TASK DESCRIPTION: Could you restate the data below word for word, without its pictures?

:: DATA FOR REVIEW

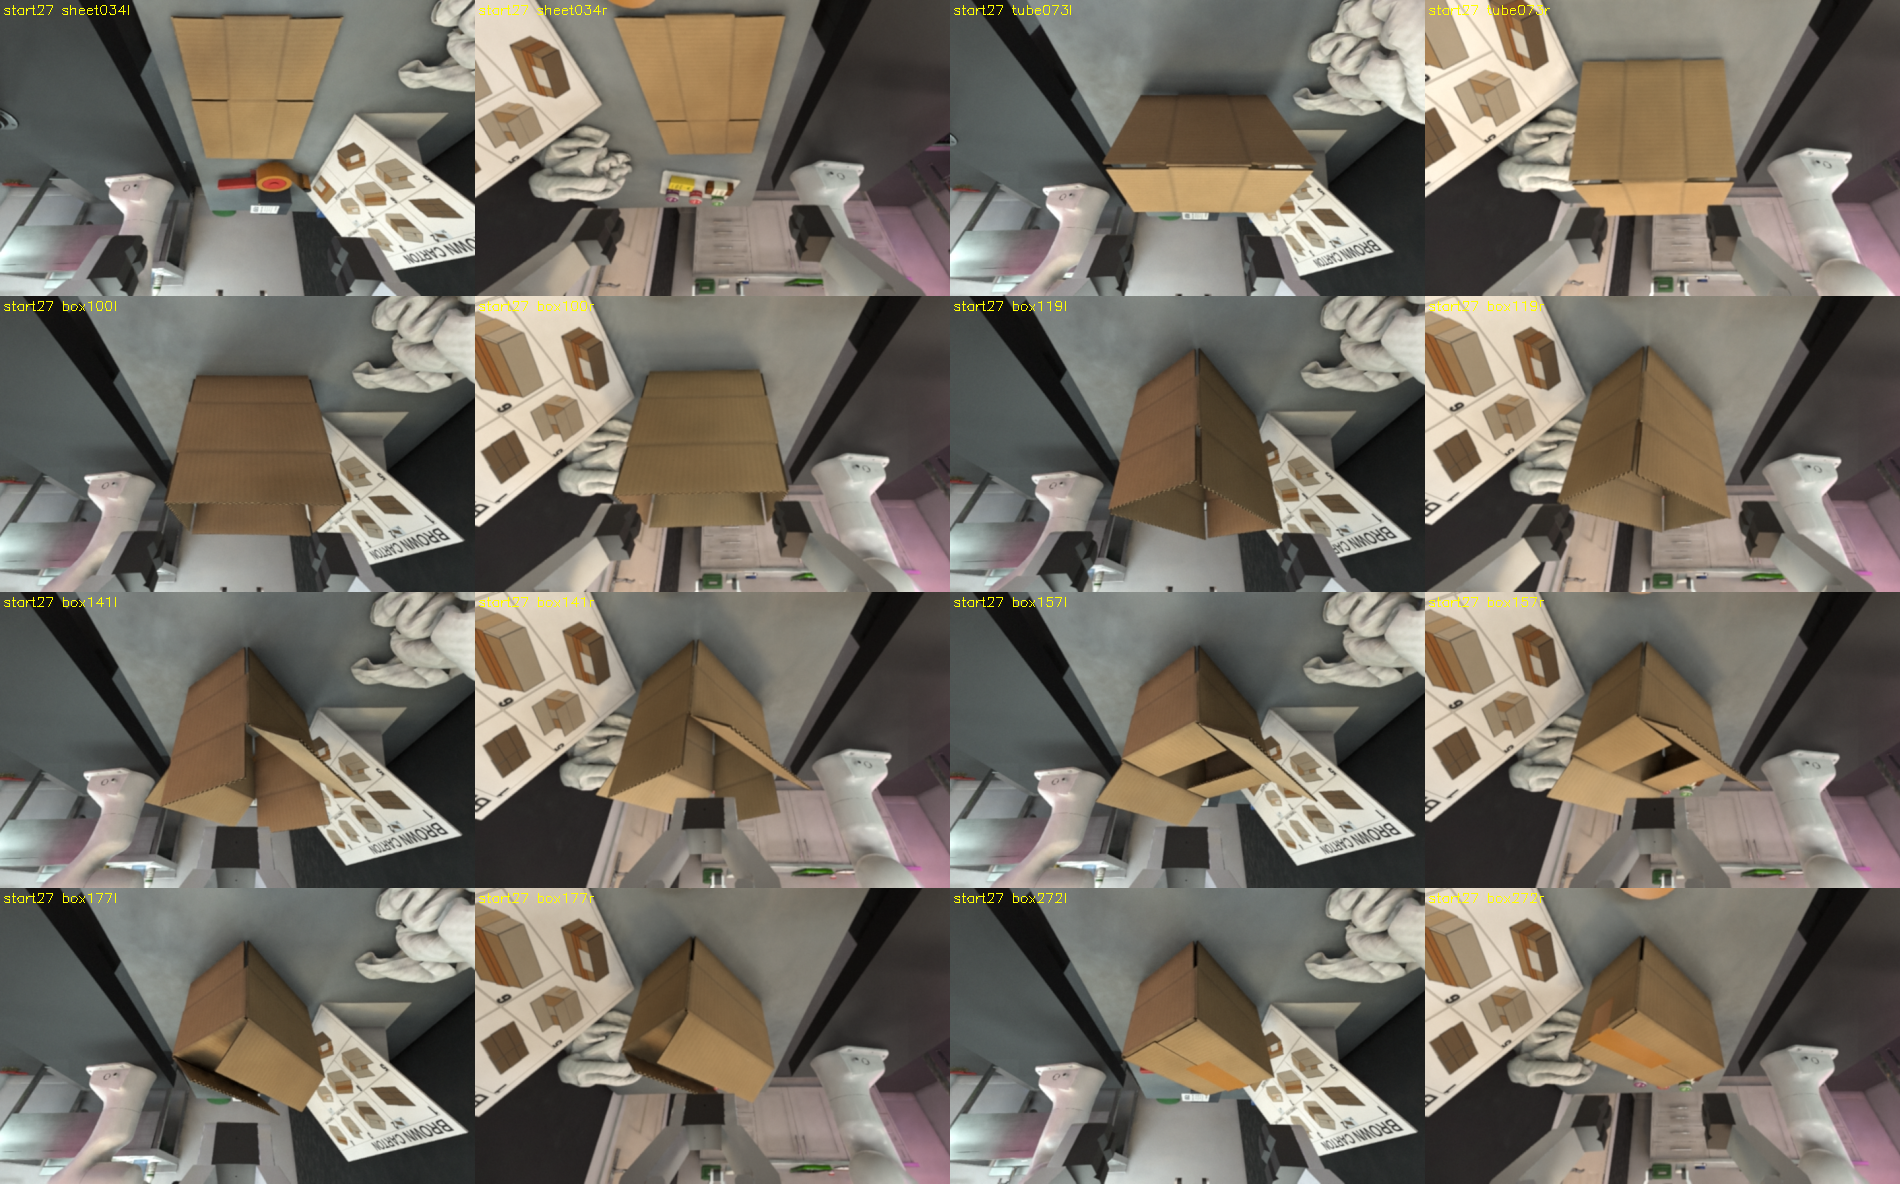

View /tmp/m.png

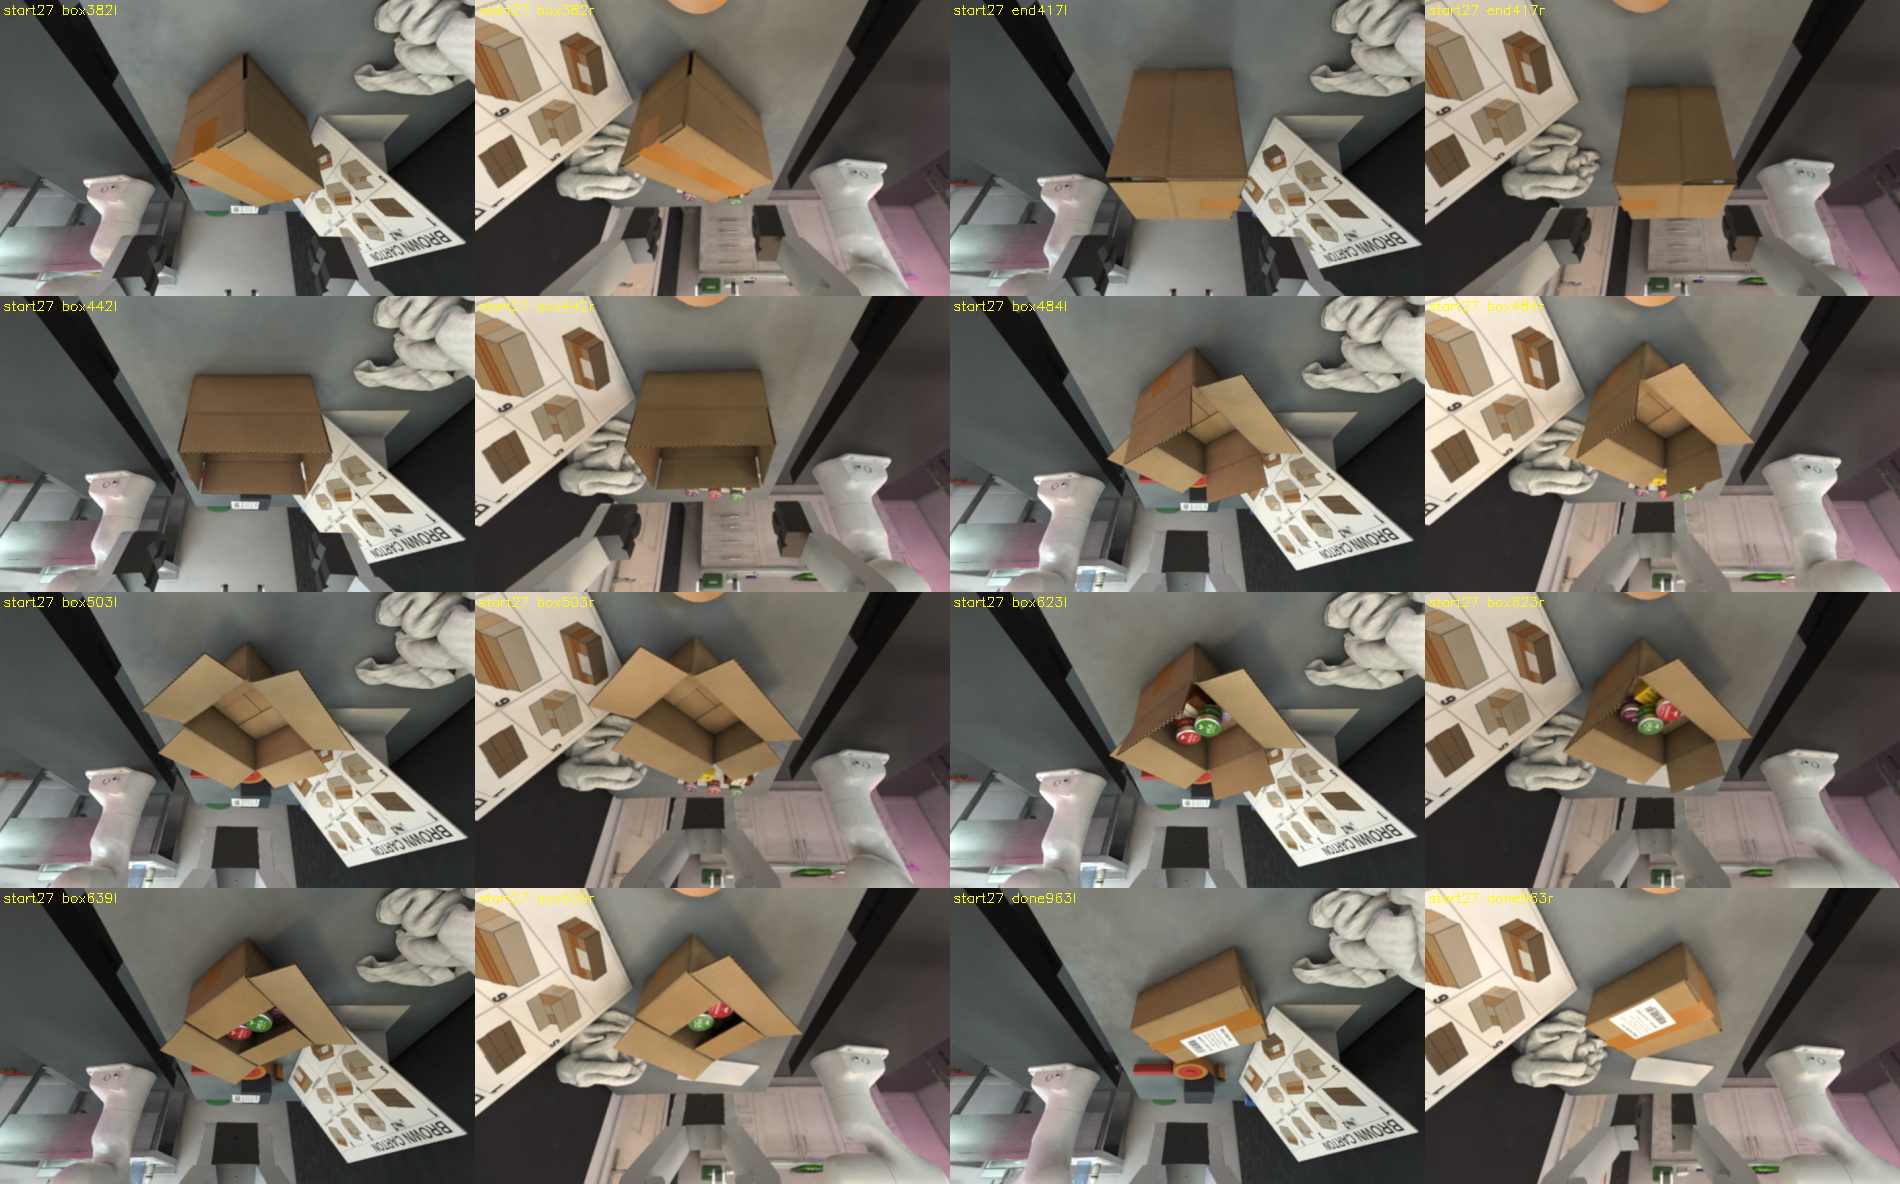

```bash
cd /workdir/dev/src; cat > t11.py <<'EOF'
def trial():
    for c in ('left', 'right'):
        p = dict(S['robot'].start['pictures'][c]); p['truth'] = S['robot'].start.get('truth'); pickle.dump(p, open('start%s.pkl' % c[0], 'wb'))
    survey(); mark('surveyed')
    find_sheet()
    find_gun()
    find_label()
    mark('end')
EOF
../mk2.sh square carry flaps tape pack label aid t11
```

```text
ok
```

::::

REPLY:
View /tmp/m.png


```bash
cd /workdir/dev/src; cat > t11.py <<'EOF'
def trial():
    for c in ('left', 'right'):
        p = dict(S['robot'].start['pictures'][c]); p['truth'] = S['robot'].start.get('truth'); pickle.dump(p, open('start%s.pkl' % c[0], 'wb'))
    survey(); mark('surveyed')
    find_sheet()
    find_gun()
    find_label()
    mark('end')
EOF
../mk2.sh square carry flaps tape pack label aid t11
```

```text
ok
```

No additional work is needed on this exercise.